Re: Rebuilding an 88 GL1500

Post by reddeth »



Howdy y'all! Haven't had much to post for the past couple of months, the bike has been running pretty well and while I still get a little bit of a clunky shift going into 5th I think the new clutch cable, flushing, and just adjusting my shifting habits have made it a lot better!

But now since it's starting to get a little cold out here I figured I'd tackle the last real maintenance item from my list when I first bought the bike! Time for suspension work up front!

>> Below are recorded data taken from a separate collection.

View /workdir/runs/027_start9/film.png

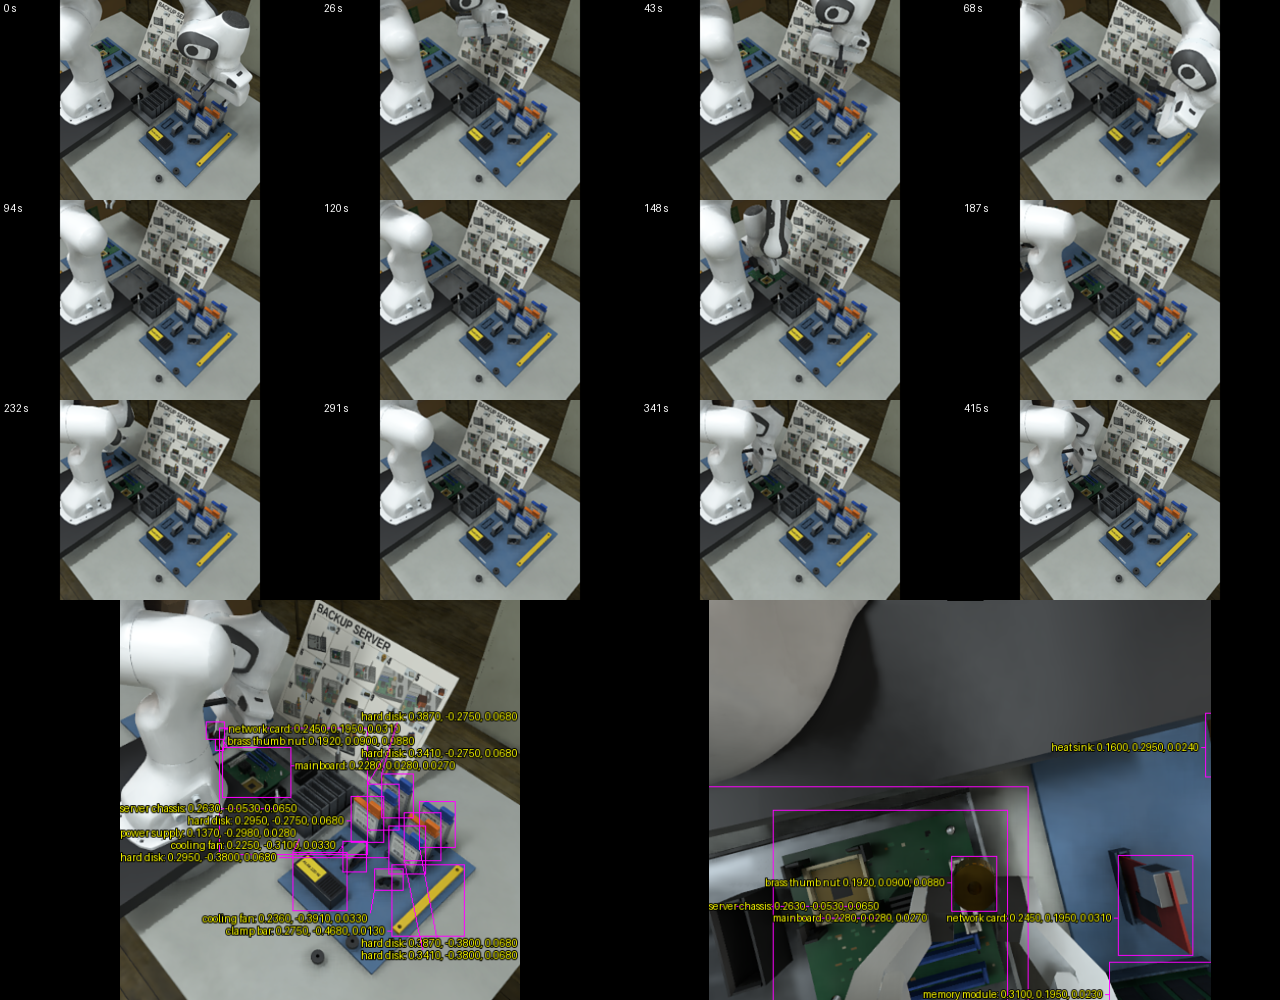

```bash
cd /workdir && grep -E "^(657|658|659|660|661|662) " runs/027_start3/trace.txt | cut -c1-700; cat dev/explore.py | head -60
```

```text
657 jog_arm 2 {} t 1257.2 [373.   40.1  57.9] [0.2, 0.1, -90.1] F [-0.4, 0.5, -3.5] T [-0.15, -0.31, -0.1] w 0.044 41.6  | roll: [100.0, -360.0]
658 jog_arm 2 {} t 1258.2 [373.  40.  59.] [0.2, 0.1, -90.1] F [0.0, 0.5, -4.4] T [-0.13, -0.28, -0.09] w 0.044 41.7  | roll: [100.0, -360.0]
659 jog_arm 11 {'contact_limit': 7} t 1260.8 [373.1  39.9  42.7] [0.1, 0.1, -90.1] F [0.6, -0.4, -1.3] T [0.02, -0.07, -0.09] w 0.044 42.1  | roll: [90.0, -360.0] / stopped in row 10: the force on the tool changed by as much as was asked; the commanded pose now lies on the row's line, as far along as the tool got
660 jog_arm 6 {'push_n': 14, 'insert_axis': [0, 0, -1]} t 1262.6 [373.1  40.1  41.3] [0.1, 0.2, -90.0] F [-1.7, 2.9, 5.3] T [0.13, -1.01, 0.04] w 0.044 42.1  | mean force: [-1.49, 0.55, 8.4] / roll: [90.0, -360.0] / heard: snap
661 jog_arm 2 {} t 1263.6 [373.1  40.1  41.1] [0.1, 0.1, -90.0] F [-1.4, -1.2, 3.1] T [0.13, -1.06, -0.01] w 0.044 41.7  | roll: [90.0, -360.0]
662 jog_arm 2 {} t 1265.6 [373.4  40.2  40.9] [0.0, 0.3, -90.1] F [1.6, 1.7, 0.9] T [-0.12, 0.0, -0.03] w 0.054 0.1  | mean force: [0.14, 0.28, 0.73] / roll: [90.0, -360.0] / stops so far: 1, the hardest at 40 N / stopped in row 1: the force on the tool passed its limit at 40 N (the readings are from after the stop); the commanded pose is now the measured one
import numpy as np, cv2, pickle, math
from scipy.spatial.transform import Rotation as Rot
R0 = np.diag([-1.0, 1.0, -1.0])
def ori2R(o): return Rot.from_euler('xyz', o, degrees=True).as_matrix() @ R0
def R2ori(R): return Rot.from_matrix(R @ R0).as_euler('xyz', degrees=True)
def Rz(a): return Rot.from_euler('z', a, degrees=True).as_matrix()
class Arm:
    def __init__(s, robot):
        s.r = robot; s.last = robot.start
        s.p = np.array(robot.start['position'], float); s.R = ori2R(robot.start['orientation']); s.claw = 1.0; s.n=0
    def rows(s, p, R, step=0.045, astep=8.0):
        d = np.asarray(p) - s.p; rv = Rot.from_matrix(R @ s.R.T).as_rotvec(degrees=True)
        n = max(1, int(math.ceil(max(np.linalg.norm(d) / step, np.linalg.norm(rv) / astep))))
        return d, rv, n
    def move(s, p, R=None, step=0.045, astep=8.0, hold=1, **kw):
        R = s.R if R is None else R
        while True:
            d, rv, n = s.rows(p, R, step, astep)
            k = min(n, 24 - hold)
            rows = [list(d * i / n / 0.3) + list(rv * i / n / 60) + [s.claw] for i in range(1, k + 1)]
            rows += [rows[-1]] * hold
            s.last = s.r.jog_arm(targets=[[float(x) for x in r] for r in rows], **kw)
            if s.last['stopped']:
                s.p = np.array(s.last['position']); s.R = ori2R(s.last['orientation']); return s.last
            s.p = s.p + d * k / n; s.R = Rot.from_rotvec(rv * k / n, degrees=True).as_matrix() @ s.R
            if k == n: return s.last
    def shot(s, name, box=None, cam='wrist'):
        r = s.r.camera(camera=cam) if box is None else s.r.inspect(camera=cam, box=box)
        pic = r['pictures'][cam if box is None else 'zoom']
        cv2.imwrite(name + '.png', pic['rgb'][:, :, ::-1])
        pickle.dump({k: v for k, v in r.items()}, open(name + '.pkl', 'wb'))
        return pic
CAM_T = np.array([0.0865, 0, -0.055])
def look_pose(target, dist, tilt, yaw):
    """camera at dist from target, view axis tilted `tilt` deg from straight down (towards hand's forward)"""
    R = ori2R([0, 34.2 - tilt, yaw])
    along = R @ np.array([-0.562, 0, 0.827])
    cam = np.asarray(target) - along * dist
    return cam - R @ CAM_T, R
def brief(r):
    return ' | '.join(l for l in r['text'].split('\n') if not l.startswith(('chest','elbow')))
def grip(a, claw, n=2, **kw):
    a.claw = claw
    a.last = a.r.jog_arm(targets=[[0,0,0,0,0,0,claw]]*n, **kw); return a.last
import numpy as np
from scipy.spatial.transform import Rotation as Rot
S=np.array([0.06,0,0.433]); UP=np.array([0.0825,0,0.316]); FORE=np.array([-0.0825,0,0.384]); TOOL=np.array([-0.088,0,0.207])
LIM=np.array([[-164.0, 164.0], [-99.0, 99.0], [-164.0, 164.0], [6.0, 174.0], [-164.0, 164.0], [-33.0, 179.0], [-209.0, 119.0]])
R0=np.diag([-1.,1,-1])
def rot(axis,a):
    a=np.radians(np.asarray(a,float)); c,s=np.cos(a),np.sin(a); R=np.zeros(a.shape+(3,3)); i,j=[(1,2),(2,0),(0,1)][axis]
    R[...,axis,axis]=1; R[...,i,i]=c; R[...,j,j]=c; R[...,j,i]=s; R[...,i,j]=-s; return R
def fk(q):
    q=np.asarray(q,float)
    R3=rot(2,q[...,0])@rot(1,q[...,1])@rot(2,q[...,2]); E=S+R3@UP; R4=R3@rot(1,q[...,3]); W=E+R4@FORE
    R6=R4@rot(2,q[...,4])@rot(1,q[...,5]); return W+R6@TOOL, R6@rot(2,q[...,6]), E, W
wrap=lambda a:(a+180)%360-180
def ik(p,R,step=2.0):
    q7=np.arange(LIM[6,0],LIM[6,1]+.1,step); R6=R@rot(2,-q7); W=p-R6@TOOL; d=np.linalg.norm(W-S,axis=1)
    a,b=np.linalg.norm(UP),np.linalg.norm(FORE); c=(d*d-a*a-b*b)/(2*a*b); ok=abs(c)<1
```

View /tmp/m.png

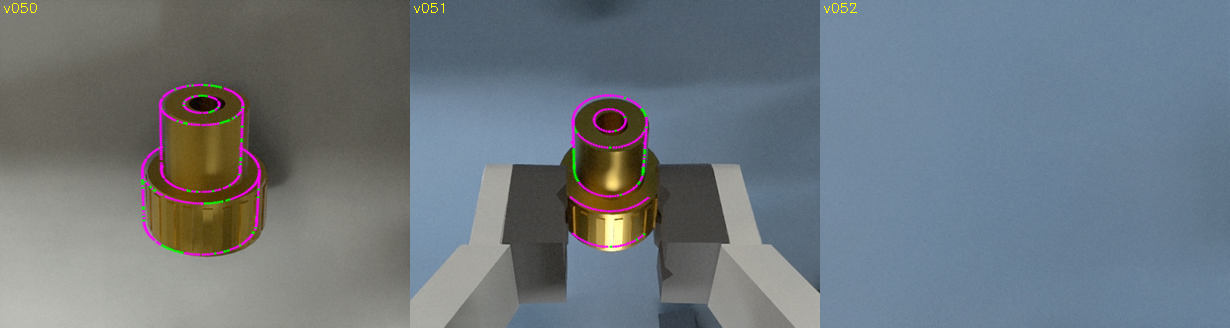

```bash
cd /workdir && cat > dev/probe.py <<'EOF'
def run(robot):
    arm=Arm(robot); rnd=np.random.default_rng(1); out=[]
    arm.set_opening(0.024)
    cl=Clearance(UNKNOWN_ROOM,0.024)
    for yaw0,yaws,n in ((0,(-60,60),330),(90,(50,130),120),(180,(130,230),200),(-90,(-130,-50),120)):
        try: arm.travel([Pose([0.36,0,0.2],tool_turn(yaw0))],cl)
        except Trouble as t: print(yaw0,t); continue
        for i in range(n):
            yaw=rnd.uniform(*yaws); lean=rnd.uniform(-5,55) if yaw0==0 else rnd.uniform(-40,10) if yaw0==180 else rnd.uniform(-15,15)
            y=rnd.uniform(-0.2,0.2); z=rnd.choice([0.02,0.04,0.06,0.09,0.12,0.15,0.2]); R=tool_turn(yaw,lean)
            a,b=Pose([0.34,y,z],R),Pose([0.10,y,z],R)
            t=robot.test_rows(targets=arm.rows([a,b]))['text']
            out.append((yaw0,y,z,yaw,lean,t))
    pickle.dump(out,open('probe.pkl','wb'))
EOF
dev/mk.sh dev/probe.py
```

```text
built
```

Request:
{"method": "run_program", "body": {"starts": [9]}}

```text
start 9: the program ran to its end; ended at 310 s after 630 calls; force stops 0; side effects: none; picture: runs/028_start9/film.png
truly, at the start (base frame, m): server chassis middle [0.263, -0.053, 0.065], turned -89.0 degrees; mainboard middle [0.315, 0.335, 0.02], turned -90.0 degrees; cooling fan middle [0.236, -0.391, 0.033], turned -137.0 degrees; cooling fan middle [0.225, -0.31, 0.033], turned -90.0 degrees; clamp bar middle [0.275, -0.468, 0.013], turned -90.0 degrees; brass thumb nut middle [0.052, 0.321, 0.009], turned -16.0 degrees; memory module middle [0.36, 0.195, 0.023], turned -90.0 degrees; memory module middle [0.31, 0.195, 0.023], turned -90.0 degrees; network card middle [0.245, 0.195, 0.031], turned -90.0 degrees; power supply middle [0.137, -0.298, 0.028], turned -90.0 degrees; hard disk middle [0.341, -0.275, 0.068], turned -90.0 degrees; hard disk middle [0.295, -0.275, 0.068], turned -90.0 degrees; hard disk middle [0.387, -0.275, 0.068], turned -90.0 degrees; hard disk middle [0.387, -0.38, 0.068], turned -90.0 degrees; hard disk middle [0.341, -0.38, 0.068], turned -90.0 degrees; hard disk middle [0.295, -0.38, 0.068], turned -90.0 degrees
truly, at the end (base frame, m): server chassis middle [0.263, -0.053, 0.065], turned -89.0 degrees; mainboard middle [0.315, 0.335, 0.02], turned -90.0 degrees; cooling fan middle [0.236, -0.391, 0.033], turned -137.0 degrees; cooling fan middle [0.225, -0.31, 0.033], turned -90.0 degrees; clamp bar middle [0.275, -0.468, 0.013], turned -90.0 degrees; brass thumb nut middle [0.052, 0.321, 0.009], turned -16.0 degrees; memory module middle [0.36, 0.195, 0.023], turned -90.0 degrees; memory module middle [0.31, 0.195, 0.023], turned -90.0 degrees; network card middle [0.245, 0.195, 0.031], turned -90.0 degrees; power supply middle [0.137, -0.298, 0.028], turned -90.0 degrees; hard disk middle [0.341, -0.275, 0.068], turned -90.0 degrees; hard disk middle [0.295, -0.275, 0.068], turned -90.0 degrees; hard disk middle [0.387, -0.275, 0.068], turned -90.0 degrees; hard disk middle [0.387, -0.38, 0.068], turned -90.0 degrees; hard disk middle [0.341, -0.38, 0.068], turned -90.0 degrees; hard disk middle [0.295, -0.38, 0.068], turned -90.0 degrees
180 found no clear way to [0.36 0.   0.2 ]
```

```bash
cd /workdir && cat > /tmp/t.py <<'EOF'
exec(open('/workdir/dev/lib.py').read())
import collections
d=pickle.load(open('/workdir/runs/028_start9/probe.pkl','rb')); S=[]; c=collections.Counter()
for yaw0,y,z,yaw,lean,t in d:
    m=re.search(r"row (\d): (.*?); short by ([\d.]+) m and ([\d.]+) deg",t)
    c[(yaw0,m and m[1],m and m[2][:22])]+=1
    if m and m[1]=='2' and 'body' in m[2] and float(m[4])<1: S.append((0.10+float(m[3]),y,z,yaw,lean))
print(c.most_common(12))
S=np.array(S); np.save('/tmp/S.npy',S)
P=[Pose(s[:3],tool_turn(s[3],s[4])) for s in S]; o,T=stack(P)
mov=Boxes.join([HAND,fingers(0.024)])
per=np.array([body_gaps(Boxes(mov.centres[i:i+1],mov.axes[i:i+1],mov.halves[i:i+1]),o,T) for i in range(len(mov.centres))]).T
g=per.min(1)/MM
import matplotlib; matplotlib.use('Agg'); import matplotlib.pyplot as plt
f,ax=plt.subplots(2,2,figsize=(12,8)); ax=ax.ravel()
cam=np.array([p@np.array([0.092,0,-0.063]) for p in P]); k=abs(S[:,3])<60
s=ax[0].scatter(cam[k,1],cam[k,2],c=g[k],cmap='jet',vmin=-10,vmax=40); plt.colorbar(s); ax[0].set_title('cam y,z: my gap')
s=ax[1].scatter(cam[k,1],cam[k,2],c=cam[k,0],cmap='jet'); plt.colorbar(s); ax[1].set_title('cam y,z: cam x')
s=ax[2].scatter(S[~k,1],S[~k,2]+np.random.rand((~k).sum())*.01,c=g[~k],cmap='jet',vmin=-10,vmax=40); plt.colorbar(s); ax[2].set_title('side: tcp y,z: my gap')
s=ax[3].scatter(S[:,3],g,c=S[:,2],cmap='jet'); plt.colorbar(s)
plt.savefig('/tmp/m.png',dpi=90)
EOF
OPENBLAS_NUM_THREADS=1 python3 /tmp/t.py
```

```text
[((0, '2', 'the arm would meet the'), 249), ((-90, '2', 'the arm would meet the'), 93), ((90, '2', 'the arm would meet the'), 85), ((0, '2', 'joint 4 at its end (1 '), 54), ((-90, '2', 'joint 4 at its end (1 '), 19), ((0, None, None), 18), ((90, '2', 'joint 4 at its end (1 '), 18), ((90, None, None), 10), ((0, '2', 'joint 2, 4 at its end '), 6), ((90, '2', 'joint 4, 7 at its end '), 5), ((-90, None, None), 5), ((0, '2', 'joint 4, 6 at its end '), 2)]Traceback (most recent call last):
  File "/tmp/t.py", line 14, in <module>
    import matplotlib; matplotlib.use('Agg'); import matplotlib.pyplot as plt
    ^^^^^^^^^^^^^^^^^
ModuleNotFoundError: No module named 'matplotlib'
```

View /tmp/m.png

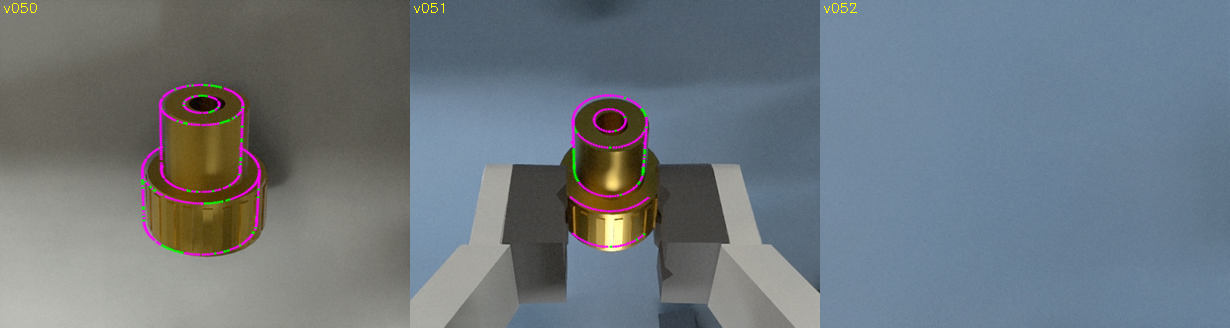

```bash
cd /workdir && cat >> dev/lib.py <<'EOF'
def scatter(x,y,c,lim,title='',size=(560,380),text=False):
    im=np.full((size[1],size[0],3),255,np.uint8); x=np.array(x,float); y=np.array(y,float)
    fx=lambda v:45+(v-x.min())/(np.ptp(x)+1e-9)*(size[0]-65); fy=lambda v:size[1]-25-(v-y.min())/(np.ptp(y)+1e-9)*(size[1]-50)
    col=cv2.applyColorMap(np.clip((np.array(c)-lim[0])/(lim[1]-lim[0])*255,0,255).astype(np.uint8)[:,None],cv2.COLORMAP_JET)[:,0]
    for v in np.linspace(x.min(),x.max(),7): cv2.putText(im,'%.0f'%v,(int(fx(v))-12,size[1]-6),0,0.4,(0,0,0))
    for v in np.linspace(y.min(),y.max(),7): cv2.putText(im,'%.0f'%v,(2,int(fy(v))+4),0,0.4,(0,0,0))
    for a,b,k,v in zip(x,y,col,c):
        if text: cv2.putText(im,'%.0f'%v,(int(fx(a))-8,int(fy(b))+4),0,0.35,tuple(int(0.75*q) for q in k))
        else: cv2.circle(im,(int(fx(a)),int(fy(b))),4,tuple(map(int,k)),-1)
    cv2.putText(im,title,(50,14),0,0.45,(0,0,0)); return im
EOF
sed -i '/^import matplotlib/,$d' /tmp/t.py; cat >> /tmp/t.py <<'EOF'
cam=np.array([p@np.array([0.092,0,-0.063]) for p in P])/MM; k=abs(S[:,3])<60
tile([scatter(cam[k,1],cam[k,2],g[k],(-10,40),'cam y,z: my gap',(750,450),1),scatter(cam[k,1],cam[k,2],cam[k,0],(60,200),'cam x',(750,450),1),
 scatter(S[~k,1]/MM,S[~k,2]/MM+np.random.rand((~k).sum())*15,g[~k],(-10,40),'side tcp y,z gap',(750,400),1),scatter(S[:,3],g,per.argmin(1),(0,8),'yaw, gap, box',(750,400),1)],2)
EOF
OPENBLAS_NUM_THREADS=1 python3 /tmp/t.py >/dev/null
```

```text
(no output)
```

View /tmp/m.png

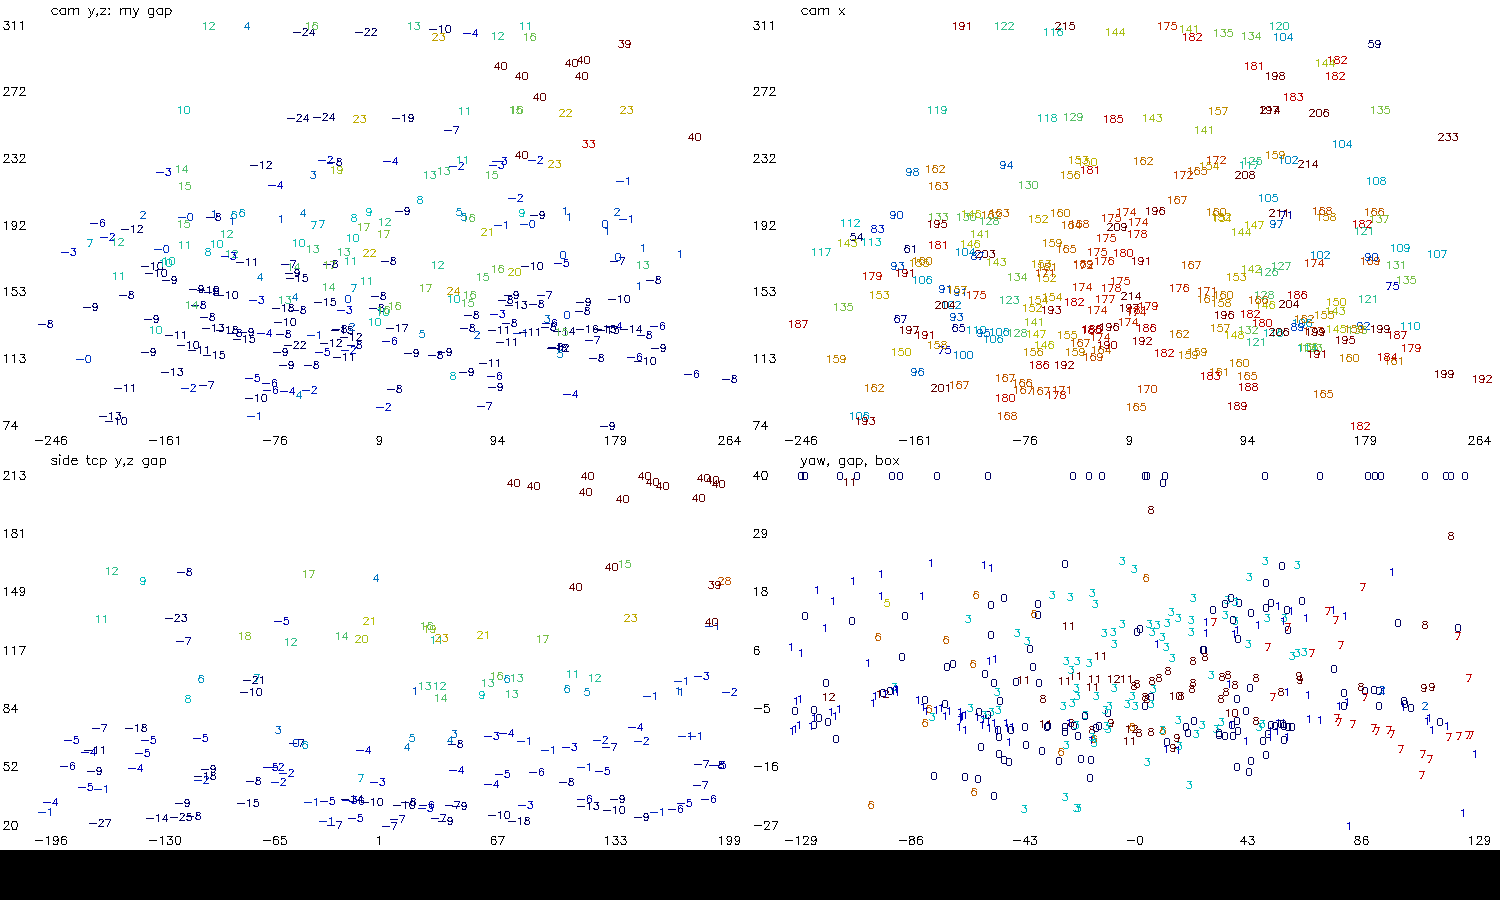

I have to admit the 1500 without a front wheel has such a cool retro-future look to it? Like some kinda Star Wars speeder bike almost. Anyways, got the front wheel off, pulled the forks, and used my own homemade 3d printed spring compressor to remove the old springs, which I conveniently didn't take any pictures of. And y'all, when I say there was not a drop of oil in the fork, there was not a drop of oil. Barely even a film on the moving parts. No wonder my suspension felt like such crap!


I know it's not the best picture but the black film on the old springs is just this disgusting sludge. And the smell! Smelled like I was walking through a dinosaur locker room after chili night.

Anywho, drilled and tapped a hole in the fork cap to facilitate future fork oil changes:


Replaced the bushings and seals on the forks after that, flushed a couple runs of fork oil through it, and finally put the whole thing back together. Check out the spring compressor! I was a little worried about 3d printing it, but it didn't even flex a tiny bit. Was printed with very thick outer walls and heavy infill, and worked beautifully!


Realized I was missing the small bushings on the anti-dive mount for the brake caliper, and I think that's what was causing my "clunking" while braking I described earlier. Although it also might have been the lack of oil in the fork. Ordered those bushings and hoping they show up soon, not riding too much until they do. But the brief ride I did once it was all back together was phenomenal! I didn't think the rear needed much attention before, but after feeling how much improved the front is, might be time to rebuild the air shock and replace the rear coilover lol.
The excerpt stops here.